Etiquetas y valores

Cuando las personas piensan en etiqueta piensan en reglas anticuadas y rígidas de como, por ejemplo, escribir una carta.  Pero, en realidad, la etiqueta se trata de hacer que las relaciones interpersonales sean más placenteras y de mejorar nuestra interacción con otros.  Es por esto que la etiqueta y los valores se relacionan de forma íntima.

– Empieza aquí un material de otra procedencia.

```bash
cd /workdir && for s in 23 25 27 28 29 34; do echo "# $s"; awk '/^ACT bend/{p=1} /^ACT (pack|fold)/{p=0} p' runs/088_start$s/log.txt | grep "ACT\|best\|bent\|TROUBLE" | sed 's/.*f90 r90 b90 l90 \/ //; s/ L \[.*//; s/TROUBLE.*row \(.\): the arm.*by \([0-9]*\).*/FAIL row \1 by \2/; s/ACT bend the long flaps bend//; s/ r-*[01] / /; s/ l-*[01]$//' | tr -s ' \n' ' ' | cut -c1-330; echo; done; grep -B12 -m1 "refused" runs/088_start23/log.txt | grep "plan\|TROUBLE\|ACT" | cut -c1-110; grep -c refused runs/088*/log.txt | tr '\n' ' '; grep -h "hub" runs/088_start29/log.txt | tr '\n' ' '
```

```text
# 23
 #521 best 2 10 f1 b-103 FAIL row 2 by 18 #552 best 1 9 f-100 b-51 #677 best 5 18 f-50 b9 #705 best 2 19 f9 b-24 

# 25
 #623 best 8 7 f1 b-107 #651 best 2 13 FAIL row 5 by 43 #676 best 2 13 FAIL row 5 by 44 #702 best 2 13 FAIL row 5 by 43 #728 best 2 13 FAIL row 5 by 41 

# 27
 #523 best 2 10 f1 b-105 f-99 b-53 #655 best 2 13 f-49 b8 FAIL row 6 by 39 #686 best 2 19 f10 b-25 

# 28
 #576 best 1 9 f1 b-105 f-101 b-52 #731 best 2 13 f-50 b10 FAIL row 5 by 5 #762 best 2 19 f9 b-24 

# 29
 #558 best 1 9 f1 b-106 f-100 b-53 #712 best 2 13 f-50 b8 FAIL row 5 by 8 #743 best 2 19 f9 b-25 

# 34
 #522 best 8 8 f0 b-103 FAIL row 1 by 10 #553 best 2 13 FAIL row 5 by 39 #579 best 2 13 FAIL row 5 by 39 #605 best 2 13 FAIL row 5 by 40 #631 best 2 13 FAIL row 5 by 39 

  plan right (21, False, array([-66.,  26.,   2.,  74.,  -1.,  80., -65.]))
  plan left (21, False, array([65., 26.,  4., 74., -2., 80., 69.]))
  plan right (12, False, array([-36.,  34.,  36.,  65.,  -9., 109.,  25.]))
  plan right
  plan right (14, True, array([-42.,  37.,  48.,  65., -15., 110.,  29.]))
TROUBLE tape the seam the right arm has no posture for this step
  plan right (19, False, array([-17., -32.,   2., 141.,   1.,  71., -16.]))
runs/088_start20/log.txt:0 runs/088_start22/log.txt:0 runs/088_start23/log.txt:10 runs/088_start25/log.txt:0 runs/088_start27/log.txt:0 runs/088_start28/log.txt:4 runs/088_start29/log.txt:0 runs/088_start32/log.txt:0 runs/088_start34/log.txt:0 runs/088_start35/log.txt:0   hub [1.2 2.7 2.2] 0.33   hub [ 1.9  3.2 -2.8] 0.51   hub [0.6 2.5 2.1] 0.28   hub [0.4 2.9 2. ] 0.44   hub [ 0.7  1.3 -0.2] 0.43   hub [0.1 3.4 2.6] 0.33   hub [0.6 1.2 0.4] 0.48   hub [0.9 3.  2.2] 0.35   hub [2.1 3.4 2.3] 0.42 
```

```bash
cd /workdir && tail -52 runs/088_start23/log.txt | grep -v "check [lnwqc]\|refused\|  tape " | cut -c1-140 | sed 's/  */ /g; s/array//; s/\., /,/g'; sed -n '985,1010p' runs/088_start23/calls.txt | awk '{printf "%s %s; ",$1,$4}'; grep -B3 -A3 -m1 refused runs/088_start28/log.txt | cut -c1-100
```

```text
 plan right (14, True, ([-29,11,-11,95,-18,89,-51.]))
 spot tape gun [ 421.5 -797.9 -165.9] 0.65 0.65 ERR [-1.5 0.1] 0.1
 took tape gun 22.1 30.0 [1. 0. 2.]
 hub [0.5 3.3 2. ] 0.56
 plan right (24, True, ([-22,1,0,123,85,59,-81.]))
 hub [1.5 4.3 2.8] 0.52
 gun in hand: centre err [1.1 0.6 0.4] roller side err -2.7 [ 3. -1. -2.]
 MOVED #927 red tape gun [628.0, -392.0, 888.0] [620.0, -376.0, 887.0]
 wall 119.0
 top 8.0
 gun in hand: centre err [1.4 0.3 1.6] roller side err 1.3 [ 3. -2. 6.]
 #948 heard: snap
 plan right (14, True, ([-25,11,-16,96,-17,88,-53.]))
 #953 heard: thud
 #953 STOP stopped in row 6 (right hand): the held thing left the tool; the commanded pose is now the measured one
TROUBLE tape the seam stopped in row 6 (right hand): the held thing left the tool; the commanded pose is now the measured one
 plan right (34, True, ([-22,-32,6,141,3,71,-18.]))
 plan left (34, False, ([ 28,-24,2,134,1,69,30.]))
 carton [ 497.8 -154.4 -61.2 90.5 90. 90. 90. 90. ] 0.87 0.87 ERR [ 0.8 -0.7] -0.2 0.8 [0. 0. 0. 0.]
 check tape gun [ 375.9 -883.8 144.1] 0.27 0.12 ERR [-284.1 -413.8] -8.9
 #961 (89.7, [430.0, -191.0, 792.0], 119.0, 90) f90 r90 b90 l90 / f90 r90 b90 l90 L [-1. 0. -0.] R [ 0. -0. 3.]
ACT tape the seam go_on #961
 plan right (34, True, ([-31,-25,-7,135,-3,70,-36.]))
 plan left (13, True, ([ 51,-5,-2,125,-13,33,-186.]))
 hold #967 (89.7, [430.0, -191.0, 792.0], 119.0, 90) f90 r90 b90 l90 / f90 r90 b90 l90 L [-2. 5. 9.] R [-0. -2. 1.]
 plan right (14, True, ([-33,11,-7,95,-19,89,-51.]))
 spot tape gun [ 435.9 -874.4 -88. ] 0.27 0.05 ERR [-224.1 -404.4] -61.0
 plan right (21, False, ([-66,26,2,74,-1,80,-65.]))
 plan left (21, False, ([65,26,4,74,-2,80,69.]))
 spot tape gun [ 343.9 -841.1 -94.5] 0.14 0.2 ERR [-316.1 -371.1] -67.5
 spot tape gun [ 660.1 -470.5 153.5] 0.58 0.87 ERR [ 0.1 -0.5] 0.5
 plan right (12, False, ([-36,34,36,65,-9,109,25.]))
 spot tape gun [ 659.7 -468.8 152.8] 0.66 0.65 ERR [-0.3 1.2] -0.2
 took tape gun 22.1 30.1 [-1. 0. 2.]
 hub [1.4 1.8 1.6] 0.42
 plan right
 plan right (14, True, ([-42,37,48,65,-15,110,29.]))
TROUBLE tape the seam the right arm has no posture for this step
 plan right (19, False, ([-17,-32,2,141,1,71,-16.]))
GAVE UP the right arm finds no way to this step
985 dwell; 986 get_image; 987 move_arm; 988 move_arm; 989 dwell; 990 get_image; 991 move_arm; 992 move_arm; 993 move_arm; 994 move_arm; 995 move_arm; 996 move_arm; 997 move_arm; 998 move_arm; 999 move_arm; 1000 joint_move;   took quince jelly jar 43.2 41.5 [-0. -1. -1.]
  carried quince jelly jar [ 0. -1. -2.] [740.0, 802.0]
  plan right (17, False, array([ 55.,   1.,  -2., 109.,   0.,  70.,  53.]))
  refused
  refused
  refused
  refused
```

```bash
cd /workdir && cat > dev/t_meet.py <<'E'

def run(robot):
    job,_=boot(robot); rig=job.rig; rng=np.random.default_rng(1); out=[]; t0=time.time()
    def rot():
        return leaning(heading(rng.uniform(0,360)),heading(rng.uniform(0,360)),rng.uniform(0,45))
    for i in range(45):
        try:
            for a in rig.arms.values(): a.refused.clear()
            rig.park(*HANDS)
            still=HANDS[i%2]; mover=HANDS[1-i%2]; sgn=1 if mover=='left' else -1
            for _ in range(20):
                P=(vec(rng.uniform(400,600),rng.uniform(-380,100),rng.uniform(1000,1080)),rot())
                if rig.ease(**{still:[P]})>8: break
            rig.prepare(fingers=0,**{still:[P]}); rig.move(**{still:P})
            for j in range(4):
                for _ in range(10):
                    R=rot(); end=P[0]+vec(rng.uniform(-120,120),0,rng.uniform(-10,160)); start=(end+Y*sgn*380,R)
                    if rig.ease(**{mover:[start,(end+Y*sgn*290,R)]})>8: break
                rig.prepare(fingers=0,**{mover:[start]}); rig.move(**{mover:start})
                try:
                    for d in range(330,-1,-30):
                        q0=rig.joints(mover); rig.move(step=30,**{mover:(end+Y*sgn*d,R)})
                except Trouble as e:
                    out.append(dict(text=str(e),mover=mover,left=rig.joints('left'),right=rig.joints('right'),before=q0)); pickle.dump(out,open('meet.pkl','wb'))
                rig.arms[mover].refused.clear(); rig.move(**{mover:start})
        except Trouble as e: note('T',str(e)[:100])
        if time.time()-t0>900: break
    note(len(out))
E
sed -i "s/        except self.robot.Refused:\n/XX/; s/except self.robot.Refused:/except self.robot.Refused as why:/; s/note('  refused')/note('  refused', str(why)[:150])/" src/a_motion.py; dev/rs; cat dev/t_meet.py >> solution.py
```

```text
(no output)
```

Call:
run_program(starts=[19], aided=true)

Los valores son principios o creencias que orientan nuestro comportamiento y, por ende, se relacionan íntimamente con nuestras actitudes y conductas.  La etiqueta se refiere a un código de conducta para el comportamiento social.  Tanto los valores como la etiqueta son bases importantes tanto de nuestro comportamiento como de nuestro convivir en la sociedad ya que nos dan normas fáciles y sencillas que debemos aplicar para que nuestra interacción con otros se lleve a cabo de la mejor manera posible.

Alguien que tiene buenos valores tendrá buenos modales y viceversa.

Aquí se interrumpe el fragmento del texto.